The fear was that the program, which Farmer intended to make widely available free of charge, would have the opposite effect. Computer experts were worried that it would get into the hands of computer intruders, who would use it as a burglar's tool kit to break the Internet wide open. The program is so point-and-click simple that it can turn second-rate hackers into efficient computer crackers.

SATAN certainly landed with a crash. Within minutes of its release, traffic started to pile up on the dozen or so computers around the world that Farmer had authorized as SATAN release sites. "Everyone was grabbing SATAN at once," says John Fisher, a computer-security specialist at Lawrence Livermore National Laboratory, one of several sites that became overloaded in the crush. Two days after satan was unleashed, tens of thousands of copies had been downloaded.

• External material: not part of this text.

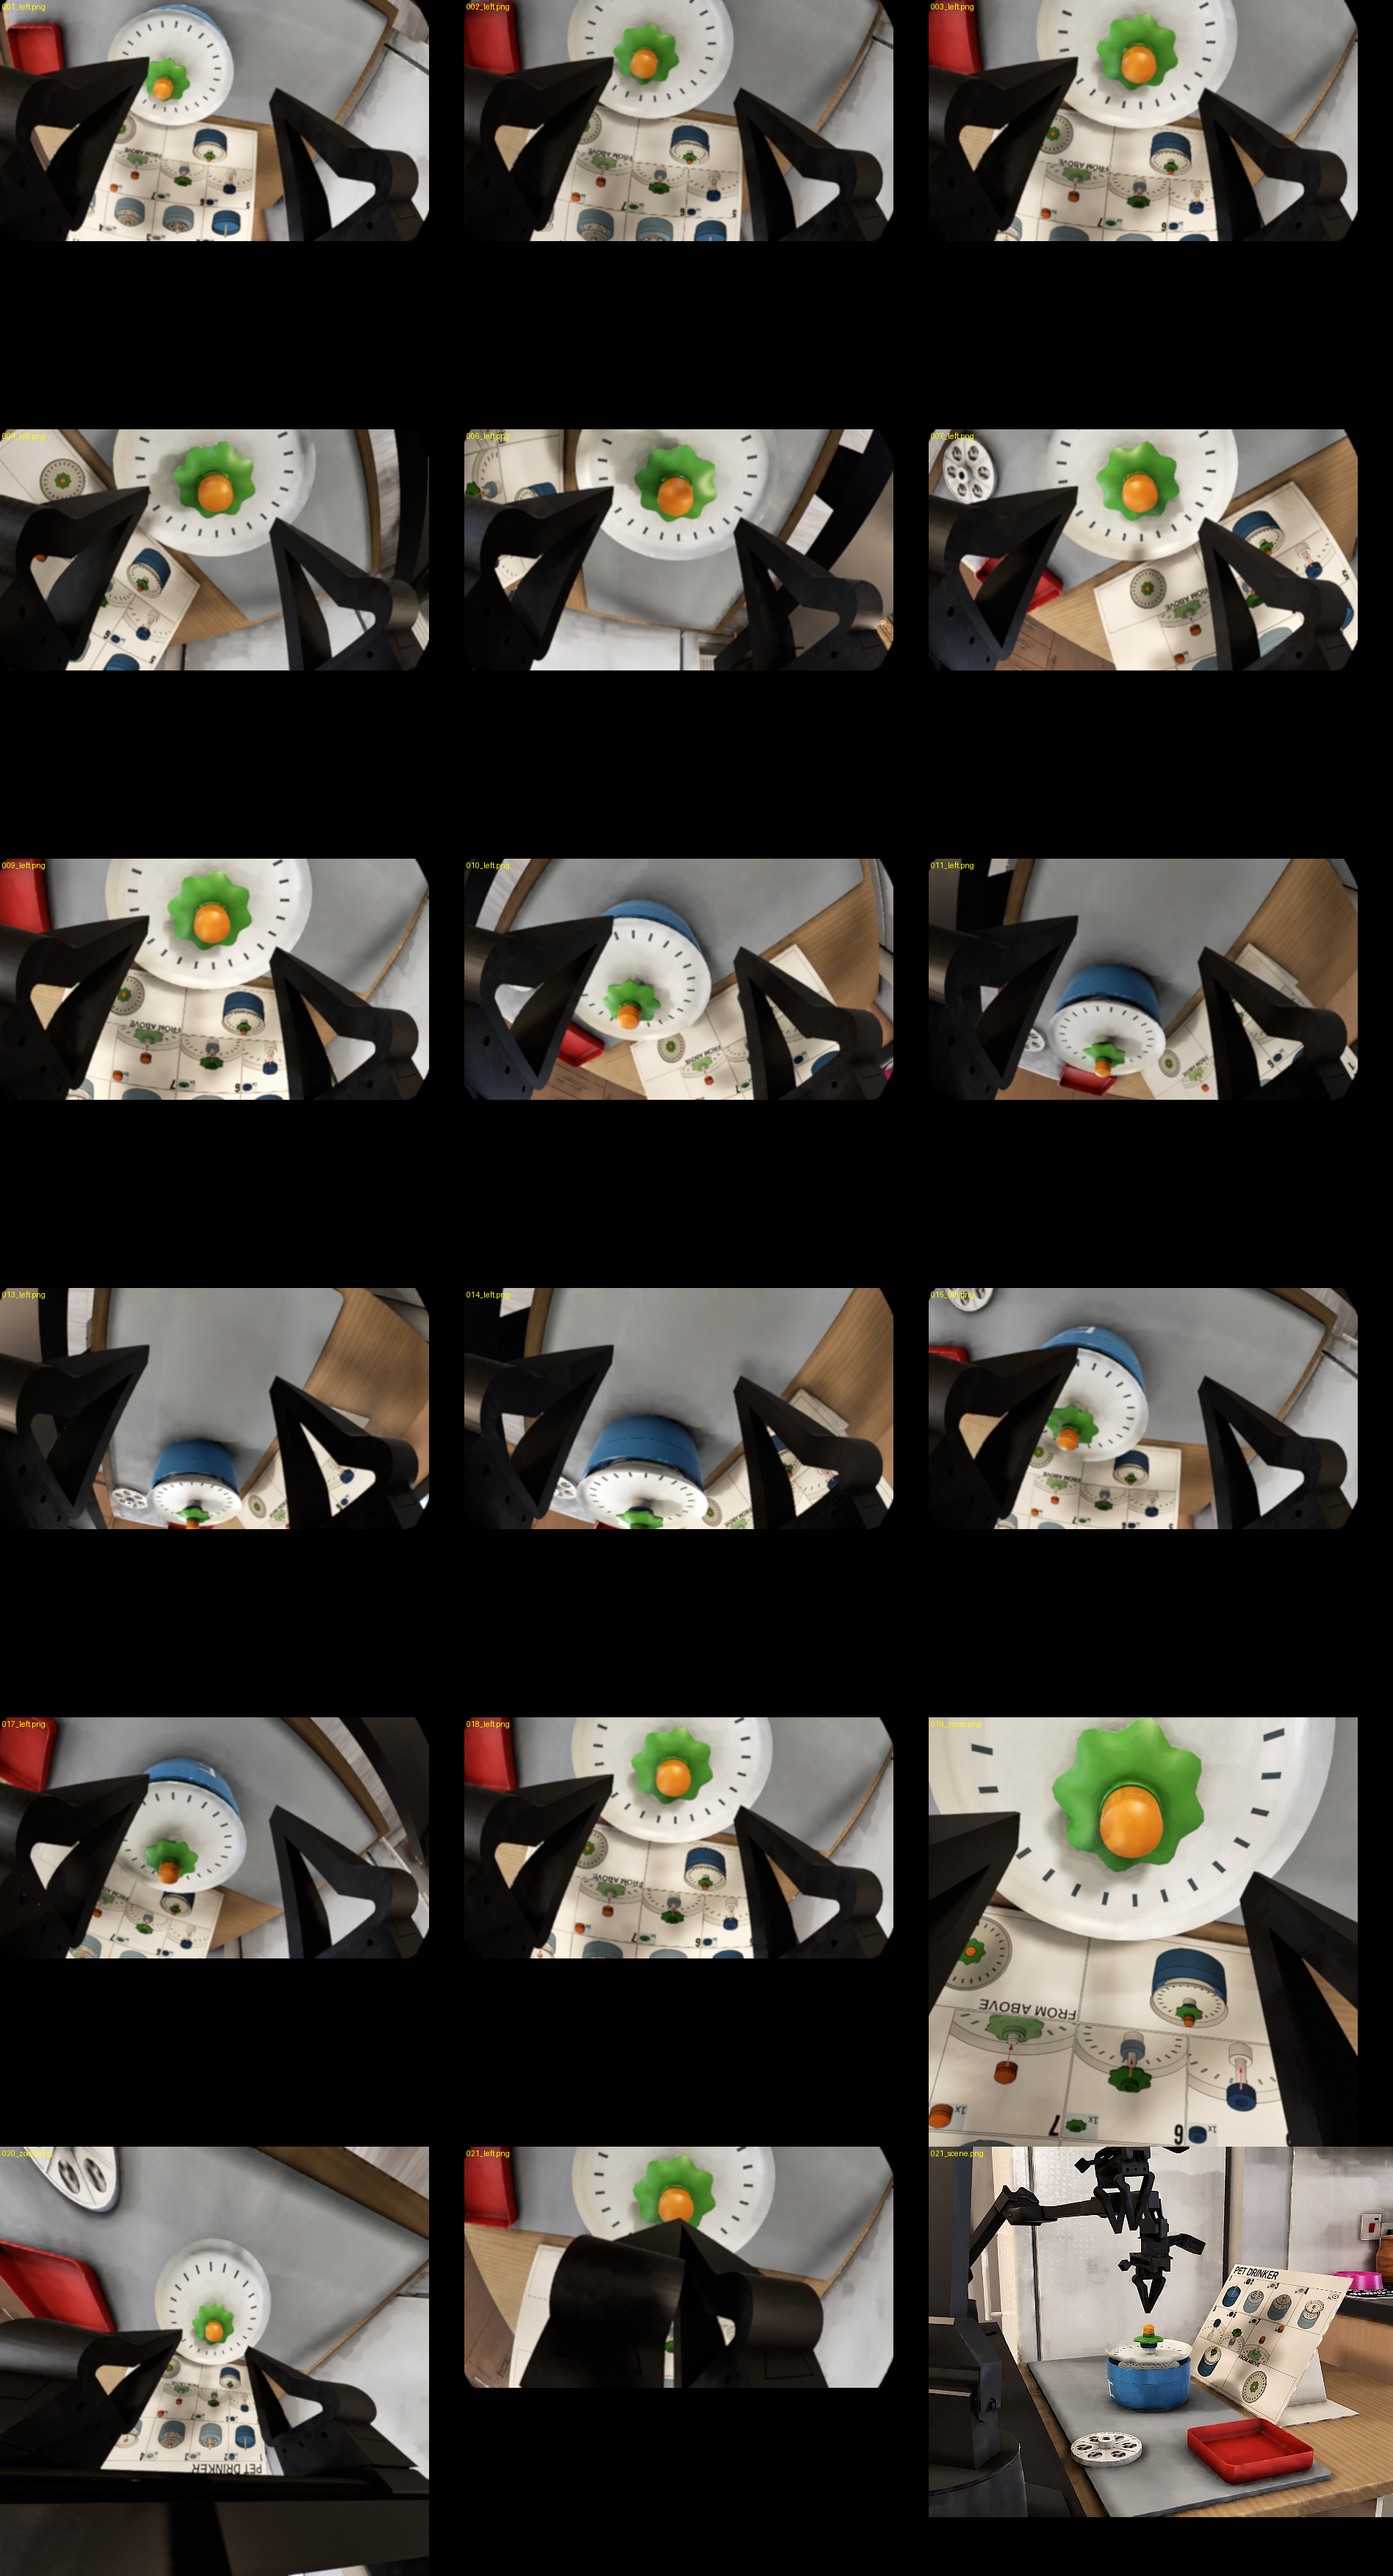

But the wave of satanic attacks never materialized -- or at least they hadn't at week's end. It may be that most computer hackers don't own the industrial-strength unix machines needed to run the program. But it seems more likely that SATAN is actually doing the job it was designed to do. In fact, many security experts are now praising the program -- and the publicity that surrounded it-as just the thing to shore up the Internet.

"The world is a better place with SATAN out there," says Bill Cheswick, a computer scientist at AT&T's Bell Laboratories and co-author of Firewalls and Internet Security. The Internet has been growing so rapidly, says Cheswick, that it is filled with novice administrators running powerful computer networks who don't have any idea how vulnerable their systems are. "The bad guys already have these tools," says Cheswick. "It's a lot harder for the good guys to get them."

That's little solace for Farmer, who until last month was employed as a security specialist at Silicon Graphics in Mountain View, California. In March, when his bosses learned that he intended to unleash SATAN into the world, they gave him an ultimatum: publish if you want to perish. He published. Now he's on the market, looking for a new job.